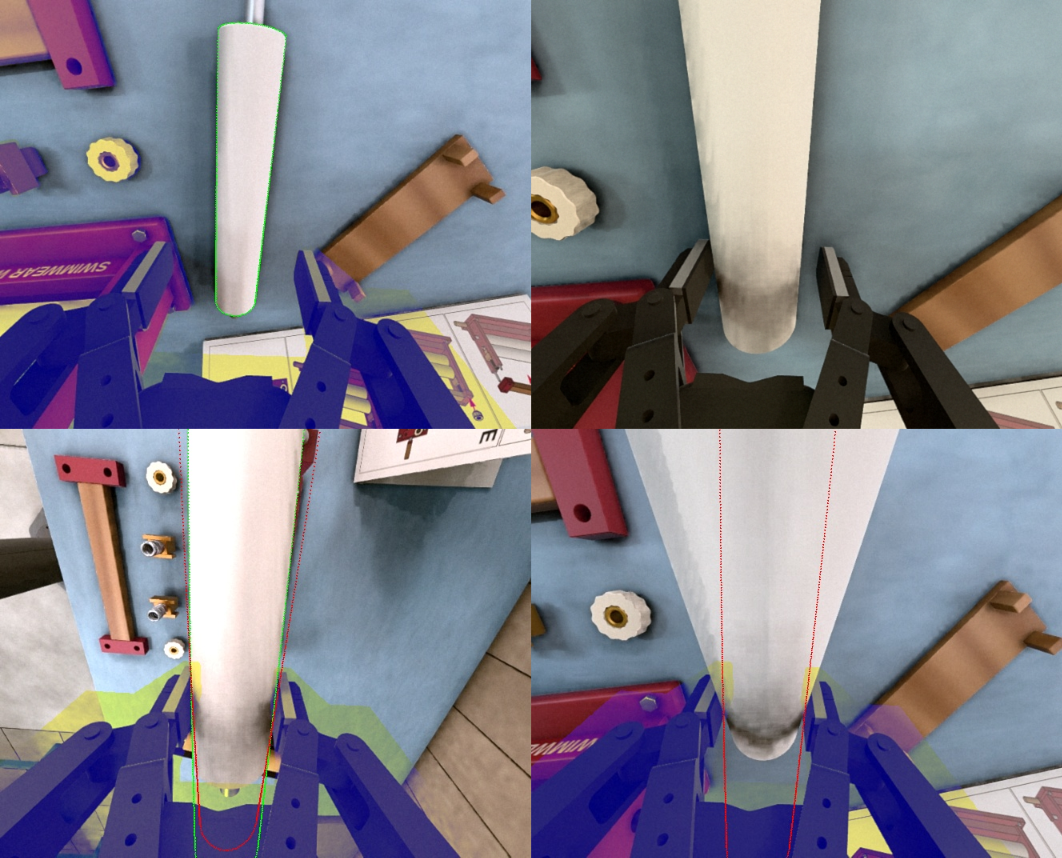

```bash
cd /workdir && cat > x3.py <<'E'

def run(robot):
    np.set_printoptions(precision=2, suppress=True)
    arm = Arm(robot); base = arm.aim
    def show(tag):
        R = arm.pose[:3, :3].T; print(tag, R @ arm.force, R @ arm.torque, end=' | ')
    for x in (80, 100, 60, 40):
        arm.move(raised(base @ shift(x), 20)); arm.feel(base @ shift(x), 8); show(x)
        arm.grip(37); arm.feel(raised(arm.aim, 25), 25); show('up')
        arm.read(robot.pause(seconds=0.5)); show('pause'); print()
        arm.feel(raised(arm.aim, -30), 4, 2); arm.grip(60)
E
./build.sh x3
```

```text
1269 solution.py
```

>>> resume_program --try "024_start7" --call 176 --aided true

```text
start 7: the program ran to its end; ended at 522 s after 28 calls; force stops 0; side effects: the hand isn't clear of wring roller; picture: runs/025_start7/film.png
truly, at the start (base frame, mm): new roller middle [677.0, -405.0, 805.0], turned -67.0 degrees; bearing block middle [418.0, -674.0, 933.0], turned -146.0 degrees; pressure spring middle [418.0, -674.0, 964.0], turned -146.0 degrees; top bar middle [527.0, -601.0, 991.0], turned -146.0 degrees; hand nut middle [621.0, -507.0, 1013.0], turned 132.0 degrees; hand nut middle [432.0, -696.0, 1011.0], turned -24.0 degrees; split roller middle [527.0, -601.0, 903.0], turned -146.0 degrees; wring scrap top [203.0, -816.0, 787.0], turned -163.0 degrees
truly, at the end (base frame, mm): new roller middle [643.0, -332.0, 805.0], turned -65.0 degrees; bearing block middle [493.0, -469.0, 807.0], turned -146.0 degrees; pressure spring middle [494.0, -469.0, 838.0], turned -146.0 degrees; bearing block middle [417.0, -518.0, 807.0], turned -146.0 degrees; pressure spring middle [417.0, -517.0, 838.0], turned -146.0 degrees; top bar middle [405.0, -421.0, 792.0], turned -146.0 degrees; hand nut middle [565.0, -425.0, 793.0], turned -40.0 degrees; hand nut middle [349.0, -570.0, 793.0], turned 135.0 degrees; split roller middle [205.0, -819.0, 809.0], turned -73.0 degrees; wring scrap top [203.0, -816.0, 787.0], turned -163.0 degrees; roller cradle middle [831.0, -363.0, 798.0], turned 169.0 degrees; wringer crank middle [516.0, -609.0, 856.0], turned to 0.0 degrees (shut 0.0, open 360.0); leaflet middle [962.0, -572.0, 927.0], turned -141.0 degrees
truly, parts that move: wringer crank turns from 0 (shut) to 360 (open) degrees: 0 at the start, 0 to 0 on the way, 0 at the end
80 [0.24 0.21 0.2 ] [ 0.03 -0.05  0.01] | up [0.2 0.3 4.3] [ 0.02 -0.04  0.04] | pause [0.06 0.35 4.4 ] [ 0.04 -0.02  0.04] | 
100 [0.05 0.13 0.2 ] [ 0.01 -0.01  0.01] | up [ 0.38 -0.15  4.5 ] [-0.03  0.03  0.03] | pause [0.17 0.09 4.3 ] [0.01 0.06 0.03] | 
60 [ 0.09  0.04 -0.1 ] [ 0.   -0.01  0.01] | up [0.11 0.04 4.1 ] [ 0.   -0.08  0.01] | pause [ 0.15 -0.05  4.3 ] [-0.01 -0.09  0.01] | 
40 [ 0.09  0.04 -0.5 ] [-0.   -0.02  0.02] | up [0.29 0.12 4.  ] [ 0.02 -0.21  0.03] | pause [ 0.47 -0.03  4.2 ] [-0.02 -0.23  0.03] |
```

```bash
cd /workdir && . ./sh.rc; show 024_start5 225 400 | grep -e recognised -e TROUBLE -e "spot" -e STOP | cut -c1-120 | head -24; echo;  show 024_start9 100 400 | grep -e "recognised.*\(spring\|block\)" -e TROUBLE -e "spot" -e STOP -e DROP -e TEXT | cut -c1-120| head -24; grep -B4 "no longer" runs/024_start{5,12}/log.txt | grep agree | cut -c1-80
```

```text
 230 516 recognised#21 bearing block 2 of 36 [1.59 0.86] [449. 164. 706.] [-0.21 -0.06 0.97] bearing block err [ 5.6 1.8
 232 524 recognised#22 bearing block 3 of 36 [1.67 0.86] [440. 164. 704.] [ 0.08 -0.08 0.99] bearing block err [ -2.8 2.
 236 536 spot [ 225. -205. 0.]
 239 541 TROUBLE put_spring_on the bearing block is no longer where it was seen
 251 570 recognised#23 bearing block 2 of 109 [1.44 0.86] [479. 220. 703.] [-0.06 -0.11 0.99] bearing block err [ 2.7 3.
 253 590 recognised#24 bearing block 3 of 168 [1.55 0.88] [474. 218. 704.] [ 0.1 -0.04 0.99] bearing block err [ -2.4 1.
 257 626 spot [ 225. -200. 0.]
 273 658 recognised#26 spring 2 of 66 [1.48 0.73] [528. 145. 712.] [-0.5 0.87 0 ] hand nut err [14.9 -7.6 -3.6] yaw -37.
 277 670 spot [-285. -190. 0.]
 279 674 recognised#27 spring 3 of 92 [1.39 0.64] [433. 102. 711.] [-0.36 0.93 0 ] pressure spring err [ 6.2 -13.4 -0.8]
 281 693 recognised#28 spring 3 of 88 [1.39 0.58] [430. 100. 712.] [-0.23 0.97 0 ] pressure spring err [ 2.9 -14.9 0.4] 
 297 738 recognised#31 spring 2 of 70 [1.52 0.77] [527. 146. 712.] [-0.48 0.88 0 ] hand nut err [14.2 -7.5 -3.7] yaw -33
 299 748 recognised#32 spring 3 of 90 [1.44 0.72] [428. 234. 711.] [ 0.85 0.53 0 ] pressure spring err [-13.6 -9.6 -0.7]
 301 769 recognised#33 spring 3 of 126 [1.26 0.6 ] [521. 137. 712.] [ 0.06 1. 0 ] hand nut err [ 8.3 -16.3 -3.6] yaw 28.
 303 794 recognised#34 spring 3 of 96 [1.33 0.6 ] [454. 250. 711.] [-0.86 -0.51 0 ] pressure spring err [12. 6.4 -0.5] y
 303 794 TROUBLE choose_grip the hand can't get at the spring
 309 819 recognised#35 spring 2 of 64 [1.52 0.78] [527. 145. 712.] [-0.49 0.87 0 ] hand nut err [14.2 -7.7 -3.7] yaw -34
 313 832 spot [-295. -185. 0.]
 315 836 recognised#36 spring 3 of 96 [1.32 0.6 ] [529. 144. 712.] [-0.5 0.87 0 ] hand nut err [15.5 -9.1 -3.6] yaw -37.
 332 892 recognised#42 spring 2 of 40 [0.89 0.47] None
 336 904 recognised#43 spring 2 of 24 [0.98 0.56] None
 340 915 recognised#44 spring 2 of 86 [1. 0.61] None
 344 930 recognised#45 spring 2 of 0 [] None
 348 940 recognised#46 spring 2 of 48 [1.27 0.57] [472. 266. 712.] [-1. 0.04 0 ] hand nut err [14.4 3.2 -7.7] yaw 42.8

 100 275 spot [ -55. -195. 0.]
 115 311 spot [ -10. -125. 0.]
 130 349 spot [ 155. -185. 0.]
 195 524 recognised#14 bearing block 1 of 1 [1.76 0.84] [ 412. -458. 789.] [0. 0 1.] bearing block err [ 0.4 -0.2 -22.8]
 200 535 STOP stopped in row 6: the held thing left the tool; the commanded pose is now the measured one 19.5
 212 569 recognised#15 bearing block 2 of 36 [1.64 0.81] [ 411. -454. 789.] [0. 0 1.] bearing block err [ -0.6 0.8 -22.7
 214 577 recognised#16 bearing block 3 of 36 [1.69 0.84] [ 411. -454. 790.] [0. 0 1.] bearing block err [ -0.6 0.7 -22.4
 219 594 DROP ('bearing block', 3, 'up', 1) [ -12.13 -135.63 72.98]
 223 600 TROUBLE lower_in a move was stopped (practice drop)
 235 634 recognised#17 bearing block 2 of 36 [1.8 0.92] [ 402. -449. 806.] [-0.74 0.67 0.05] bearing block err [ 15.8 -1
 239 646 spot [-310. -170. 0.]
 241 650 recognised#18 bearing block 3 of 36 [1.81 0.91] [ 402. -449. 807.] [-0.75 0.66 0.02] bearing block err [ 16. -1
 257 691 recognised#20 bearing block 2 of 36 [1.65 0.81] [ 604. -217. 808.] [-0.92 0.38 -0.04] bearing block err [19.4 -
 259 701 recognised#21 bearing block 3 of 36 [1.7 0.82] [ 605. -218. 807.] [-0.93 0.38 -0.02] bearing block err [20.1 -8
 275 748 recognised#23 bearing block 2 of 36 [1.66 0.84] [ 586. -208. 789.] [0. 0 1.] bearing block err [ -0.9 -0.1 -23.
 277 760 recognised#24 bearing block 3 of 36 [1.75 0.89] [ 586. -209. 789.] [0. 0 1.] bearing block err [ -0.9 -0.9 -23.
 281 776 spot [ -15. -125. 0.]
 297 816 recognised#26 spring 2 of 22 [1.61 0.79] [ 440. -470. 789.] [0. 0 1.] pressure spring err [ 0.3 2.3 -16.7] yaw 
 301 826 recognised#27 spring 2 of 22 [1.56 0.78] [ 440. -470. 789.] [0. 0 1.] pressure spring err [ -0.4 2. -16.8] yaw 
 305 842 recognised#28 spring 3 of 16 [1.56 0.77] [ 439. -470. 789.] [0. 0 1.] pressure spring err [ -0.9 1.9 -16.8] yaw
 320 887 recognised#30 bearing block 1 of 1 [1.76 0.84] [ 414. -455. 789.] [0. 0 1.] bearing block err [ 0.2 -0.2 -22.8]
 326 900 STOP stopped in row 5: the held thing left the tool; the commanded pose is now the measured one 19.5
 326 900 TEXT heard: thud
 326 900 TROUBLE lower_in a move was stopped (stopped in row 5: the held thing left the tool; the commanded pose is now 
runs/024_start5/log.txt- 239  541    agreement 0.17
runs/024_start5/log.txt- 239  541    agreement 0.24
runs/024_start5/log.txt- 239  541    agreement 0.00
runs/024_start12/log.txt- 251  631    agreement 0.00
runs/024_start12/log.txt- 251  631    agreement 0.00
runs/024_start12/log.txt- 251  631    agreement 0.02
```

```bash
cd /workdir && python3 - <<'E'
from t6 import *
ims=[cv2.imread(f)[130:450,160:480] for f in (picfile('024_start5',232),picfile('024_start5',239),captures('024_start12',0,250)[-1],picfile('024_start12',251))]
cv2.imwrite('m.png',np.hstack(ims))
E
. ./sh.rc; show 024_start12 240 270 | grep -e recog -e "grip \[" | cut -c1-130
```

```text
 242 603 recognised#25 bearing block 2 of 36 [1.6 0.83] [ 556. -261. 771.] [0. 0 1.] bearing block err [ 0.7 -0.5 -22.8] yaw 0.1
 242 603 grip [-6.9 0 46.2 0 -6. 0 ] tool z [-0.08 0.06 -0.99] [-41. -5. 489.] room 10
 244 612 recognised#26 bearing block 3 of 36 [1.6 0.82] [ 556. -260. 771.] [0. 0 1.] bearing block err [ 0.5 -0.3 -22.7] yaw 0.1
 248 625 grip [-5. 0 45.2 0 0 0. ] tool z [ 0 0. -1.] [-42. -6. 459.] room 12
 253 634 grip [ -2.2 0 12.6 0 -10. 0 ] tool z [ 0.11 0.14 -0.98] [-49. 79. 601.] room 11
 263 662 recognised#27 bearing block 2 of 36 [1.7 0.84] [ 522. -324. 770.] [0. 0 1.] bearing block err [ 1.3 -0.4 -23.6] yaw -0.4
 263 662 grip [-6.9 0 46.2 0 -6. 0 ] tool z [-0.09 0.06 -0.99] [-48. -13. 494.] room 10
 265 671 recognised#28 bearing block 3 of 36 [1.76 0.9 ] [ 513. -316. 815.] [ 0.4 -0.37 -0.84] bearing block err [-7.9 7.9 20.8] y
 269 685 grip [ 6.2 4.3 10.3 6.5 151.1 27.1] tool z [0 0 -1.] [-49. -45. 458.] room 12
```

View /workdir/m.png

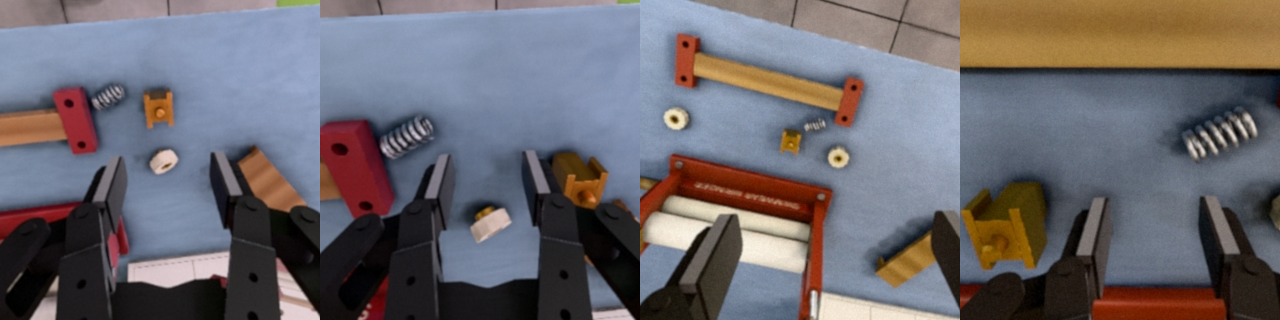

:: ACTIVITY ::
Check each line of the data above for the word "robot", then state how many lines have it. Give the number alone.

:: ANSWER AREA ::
3